The huge forest fires raging across many countries send a clear signal — we need to keep our natural ecosystems intact or risk losing the fight against the climate emergency. Indeed, the IPCC 1.5 report was unequivocal: we cannot keep global warming below 1.5°C without tackling the crisis facing nature. ECO notes the buzzword “nature-based solutions” is flying around, looking to collect sweet nectar from fruitful coffers, and pollinating colourful blossoms galore. But we also note that the term “nature-based solutions” lacks clear definitions or criteria and can include activities that do nothing to advance real climate solutions. This has prompted ECO to take the opportunity to use specific language on the role ecosystems play in addressing the climate crisis, and how they can be protected and restored to achieve emissions reductions, enhanced resilience, and biodiversity protection:
- The role of ecosystems in climate ambition is not an excuse for greenwashing or continued BAU — we must keep fossil fuels in the ground at all costs.
- We need to prioritise the protection and restoration of our natural ecosystems, including primary forests and other intact ecosystems and those still rich in carbon and biodiversity. They are irreplaceable for stable carbon storage and for biodiversity, and we simply cannot afford their continued loss or degradation.

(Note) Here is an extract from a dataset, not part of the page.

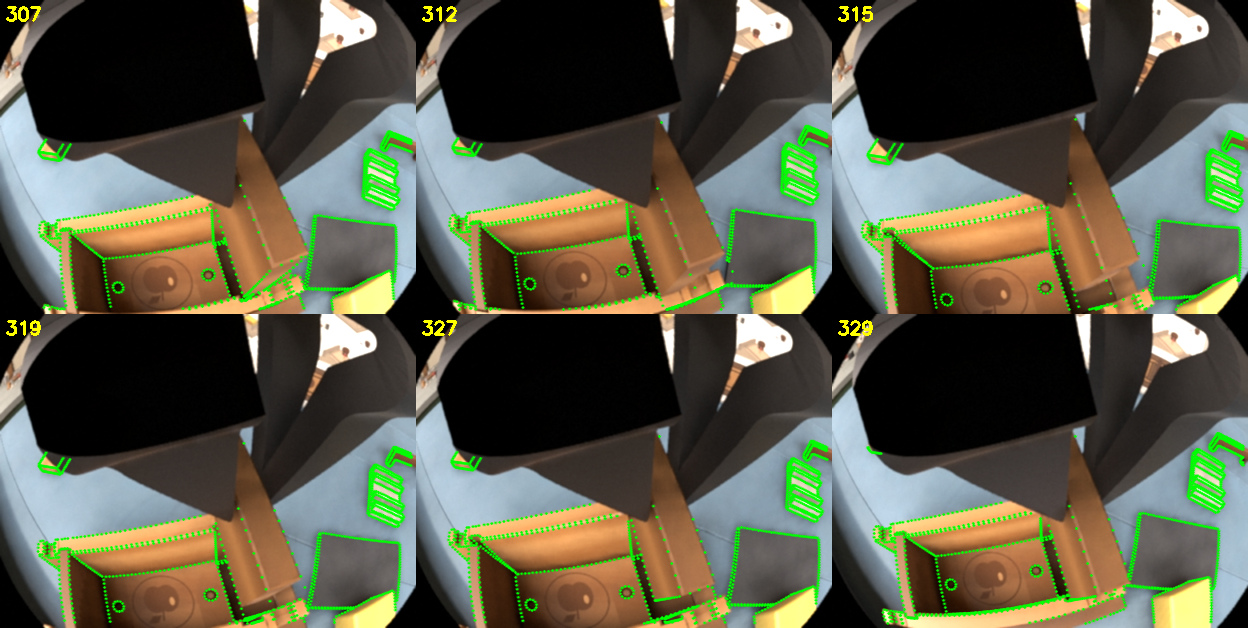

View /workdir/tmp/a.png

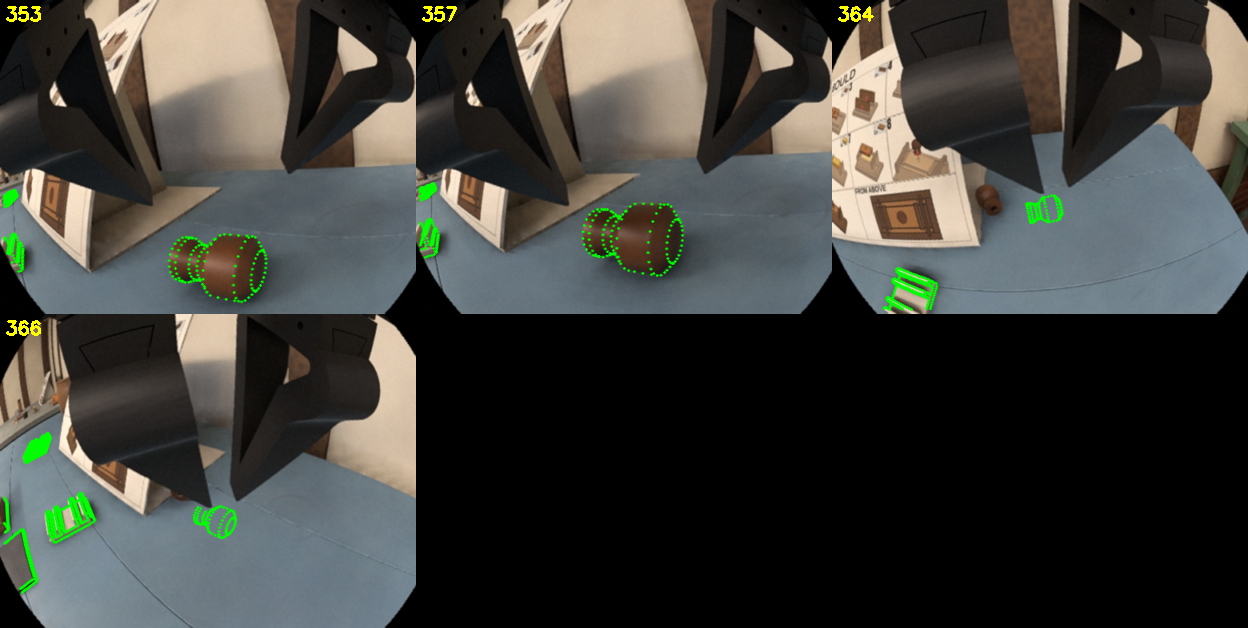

- When it comes to trees, we need to be thinking about the “right tree in the right place”, in other words, native species. But it’s more than trees and forests. Other ecosystems are vitally important too: peatlands, wetlands, grasslands, mangroves, and marine ecosystems.
Ecosystem protection and restoration will yield even more benefits for our planet and society if implemented in close partnership with the guardians of these ecosystems: Indigenous People and local communities. Securing community and indigenous land rights is key to the sustainable management of many ecosystems.
Urgent action is needed: without protecting and restoring natural ecosystems and improving land management we will not be able to limit global warming to 1.5°C. These actions would enhance our resilience to increasing climate impacts, reduce the risks of floods and fires, and help stop the catastrophic loss of biodiversity. The IPCC Special Reports on 1.5°C, Land and Oceans & Cryosphere and the IPBES Global Assessment highlight the urgent need to transform our relationship with land, oceans, and our food systems, and to safeguard our natural ecosystems.
We call on parties to raise ambition with clear commitments to ensure that natural ecosystems are part of the solution to the climate crisis. The first step is for parties to specify in their enhanced NDCs, by 2020, how they will reduce emissions and enhance resilience through protecting and restoring terrestrial and marine ecosystems, and to reflect these and further actions in their Long Term Strategies.
Kia ora, bula, tabea, buorre beaivi, ya’ateeh, Indigenous greetings to you all.
With everything that is on the line this year, with these negotiations and the push by countries to accept a bad agreement, rather than taking the appropriate consideration to ensure a strong Article 6 outcome that protects the rights of structurally oppressed peoples, we are very pleased to announce that as Indigenous Peoples’ Caucus we have been granted a dedicated space in this daily ECO Newsletter to share the issues that are most important to us, and our communities.
The people who are affected first and worst by climate change have also continually presented the appropriate holistic solutions for the climate crisis we are all in. Indigenous Peoples, Disabled Peoples, Women, LGBTQI+, Global South, and Youth are on the frontlines combating climate change within our own communities, and we are here contributing the MOST to a fair COP25 outcome for ALL.
Indigenous Rights, Disability Rights, Women’s Rights, LGBTQI+ Rights, Youth and Children’s Rights are ALL Human Rights, and this is our red line.
While people with lived experience must be centered and supported to lead across all COP25 workstreams, there is also a huge role for our allies to play. CAN and ECO have made a start in providing this space for our Indigenous voices. However, we challenge all attendees at the COP25 to also explicitly look for partnership opportunities with Indigenous Peoples and other structurally oppressed and marginalised groups.
It is not ambitious to think seven generations ahead, it is the minimum.
It is not ambitious to respect the rights enumerated by the United Nations Declaration on the Rights of Indigenous Peoples (UNDRIP), it is the minimum.
It is not ambitious to meet NDCs, it is the minimum.
Upholding our rights is not “ambitious”, it is the minimum.
But we do not want the minimum, we want to help you be ambitious.
Some ways you can be ambitious, and support us this COP25 are:
- Advocate for the inclusion of our rights as the minimum standard and overarching safeguards in Article 6;
- Give speaking and media opportunities to structurally oppressed groups;
- Give us your interventions. Period. We need them more than you do;
- Call for a Constituency for People with Disabilities;
- Hold the ground and ensure that countries know that no agreement is better than an agreement that is silent on our rights; and
- Ask countries that support human rights language how you can help get this across the line.